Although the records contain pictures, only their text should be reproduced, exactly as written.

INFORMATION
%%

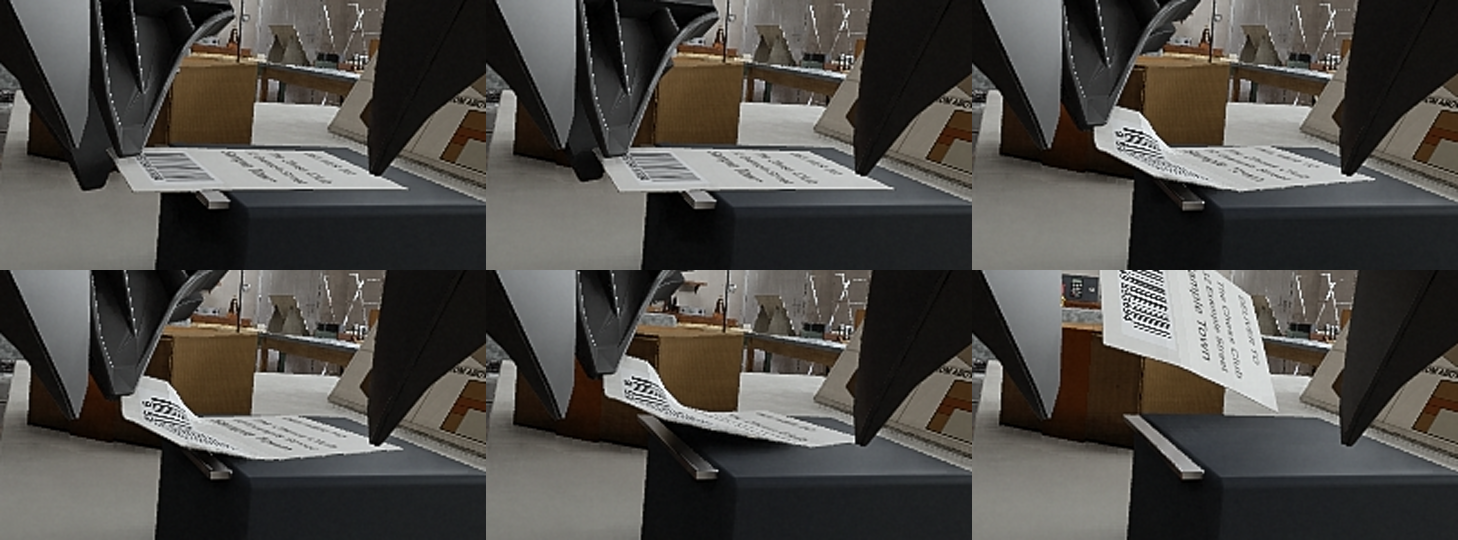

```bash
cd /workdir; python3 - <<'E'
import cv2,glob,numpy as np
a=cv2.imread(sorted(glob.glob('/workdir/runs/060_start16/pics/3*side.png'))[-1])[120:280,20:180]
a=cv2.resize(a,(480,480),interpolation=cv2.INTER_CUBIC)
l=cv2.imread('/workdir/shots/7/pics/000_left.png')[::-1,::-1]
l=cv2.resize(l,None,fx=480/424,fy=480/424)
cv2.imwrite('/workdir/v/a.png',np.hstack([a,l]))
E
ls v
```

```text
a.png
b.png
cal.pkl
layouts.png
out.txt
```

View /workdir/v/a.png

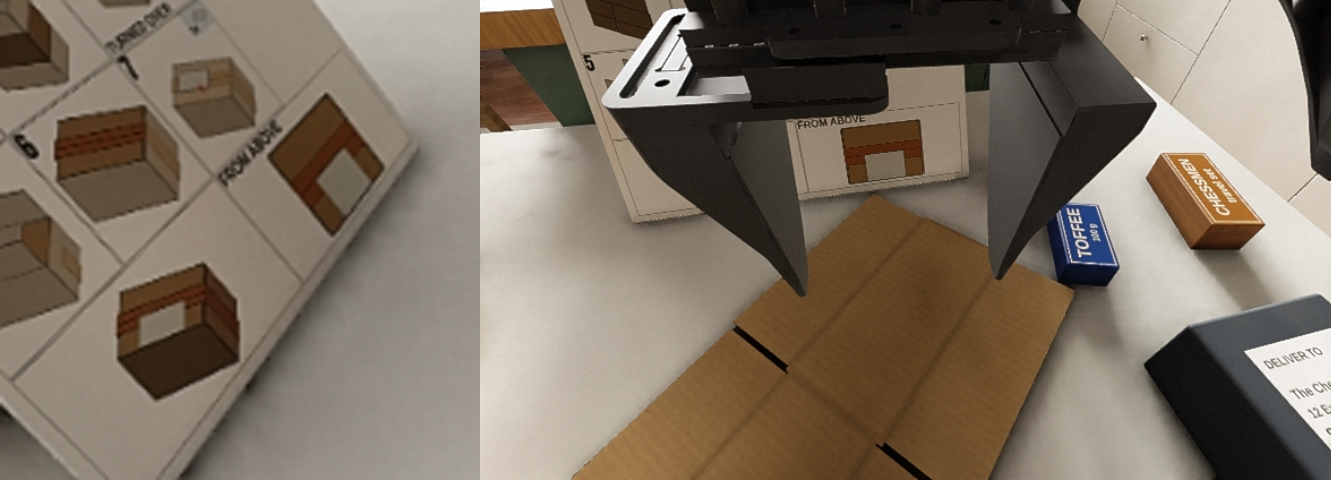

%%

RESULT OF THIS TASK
```bash
cd /workdir; python3 - <<'E'
import cv2,glob,numpy as np
a=cv2.imread(sorted(glob.glob('/workdir/runs/060_start16/pics/3*side.png'))[-1])[120:280,20:180]
a=cv2.resize(a,(480,480),interpolation=cv2.INTER_CUBIC)
l=cv2.imread('/workdir/shots/7/pics/000_left.png')[::-1,::-1]
l=cv2.resize(l,None,fx=480/424,fy=480/424)
cv2.imwrite('/workdir/v/a.png',np.hstack([a,l]))
E
ls v
```

```text
a.png
b.png
cal.pkl
layouts.png
out.txt
```

View /workdir/v/a.png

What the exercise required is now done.